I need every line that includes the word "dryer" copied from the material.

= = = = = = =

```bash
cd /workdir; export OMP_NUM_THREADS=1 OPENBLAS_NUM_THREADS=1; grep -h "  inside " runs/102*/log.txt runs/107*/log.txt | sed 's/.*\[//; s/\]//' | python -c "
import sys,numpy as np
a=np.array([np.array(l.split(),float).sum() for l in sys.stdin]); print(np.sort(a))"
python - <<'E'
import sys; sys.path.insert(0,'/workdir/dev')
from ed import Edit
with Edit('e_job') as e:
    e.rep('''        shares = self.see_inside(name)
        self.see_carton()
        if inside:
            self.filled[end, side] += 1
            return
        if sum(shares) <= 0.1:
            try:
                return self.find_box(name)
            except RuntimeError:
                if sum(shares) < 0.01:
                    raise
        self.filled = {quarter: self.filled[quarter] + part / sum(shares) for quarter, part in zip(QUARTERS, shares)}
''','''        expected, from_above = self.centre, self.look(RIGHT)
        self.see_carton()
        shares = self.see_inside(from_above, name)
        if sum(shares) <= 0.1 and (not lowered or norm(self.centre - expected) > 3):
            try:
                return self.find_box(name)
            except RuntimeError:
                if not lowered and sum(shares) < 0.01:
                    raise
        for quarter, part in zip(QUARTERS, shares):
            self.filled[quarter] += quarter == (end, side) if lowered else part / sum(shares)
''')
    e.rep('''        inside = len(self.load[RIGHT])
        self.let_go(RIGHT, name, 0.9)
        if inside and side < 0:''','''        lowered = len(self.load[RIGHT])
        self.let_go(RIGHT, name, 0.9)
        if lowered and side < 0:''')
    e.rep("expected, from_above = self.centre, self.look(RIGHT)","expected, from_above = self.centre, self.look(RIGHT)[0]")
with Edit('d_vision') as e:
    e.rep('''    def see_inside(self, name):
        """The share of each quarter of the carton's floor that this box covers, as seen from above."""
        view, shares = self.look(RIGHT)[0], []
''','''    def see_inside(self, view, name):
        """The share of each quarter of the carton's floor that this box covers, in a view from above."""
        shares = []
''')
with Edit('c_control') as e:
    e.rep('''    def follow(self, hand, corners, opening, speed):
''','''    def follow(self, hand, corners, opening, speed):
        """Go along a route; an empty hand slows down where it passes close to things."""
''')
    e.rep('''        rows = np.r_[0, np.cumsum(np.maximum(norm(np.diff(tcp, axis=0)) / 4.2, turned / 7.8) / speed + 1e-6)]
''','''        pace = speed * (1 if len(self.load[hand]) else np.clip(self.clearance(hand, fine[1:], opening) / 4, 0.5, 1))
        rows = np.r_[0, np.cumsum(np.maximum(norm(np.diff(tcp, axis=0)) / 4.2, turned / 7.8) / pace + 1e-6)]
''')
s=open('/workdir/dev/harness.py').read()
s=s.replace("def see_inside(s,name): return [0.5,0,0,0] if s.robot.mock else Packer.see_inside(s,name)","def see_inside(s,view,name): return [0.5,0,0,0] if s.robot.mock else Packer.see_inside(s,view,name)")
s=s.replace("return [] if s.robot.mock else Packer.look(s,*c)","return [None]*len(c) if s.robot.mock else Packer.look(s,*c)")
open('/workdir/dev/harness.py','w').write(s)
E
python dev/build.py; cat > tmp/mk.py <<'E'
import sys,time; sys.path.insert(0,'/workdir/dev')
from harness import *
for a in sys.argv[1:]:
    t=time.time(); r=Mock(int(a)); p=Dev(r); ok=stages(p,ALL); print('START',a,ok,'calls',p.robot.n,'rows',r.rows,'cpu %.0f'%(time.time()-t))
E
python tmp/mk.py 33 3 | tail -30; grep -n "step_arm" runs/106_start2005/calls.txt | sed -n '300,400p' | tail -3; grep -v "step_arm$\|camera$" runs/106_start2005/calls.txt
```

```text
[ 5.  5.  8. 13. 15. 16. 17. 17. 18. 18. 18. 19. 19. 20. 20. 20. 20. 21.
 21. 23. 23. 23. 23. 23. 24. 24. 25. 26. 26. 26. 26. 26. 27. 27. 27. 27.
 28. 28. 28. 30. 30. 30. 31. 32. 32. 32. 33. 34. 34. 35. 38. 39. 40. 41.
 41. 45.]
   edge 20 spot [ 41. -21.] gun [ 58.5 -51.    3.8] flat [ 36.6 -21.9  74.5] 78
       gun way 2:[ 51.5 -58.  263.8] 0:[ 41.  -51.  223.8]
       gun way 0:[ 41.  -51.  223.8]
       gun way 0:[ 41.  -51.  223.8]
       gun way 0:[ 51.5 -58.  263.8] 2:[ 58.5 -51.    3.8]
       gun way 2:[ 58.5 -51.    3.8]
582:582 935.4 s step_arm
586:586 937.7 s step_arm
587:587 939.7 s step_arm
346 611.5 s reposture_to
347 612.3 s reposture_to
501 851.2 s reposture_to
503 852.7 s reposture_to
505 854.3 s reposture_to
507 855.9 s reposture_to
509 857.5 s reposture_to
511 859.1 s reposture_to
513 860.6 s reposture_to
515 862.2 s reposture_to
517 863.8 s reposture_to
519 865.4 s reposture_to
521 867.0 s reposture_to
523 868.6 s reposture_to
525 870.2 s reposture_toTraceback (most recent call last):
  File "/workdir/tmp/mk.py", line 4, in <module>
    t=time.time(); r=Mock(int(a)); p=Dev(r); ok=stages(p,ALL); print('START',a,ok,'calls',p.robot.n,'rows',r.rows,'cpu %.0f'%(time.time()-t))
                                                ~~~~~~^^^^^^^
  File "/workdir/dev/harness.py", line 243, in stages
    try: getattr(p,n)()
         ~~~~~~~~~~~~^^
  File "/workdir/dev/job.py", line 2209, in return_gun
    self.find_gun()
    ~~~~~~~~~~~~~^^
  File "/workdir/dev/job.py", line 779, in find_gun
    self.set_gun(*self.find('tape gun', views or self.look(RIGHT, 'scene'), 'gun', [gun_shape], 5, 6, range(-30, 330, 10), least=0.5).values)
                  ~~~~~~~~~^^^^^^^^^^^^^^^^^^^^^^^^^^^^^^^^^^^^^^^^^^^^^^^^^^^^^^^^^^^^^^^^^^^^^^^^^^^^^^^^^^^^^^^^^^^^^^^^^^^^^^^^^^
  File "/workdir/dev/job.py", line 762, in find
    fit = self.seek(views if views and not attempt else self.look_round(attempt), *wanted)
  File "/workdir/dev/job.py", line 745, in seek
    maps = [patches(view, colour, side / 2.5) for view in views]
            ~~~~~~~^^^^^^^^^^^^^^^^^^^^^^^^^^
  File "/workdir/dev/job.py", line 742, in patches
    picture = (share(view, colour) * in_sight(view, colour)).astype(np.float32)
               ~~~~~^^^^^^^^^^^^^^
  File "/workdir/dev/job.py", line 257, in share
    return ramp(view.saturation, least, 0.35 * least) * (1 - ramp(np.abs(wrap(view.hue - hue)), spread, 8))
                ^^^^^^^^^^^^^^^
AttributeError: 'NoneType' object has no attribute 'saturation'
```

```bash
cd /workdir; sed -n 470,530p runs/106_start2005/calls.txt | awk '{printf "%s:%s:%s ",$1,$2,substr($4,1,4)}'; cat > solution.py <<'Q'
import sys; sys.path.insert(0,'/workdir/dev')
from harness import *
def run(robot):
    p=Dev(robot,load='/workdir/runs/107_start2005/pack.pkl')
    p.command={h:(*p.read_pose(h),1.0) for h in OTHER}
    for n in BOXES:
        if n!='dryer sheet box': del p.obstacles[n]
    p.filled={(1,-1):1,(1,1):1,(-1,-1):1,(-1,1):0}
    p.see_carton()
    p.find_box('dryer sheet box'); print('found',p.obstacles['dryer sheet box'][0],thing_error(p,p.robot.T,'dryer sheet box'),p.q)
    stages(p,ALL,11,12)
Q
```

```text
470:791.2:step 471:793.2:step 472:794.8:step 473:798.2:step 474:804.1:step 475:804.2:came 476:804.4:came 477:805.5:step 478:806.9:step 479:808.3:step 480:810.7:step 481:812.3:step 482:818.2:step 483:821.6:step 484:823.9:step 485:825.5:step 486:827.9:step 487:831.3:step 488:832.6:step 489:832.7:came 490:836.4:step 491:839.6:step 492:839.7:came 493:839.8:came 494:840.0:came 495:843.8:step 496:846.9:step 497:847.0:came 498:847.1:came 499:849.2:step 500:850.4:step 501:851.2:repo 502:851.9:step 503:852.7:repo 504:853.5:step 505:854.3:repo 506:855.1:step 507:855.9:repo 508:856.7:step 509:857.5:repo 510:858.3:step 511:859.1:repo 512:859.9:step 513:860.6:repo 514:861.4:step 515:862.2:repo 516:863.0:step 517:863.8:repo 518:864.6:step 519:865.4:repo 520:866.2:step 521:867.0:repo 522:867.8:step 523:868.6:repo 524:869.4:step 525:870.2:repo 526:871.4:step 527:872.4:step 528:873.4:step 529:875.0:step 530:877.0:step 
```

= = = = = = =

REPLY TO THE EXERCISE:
        if n!='dryer sheet box': del p.obstacles[n]
    p.find_box('dryer sheet box'); print('found',p.obstacles['dryer sheet box'][0],thing_error(p,p.robot.T,'dryer sheet box'),p.q)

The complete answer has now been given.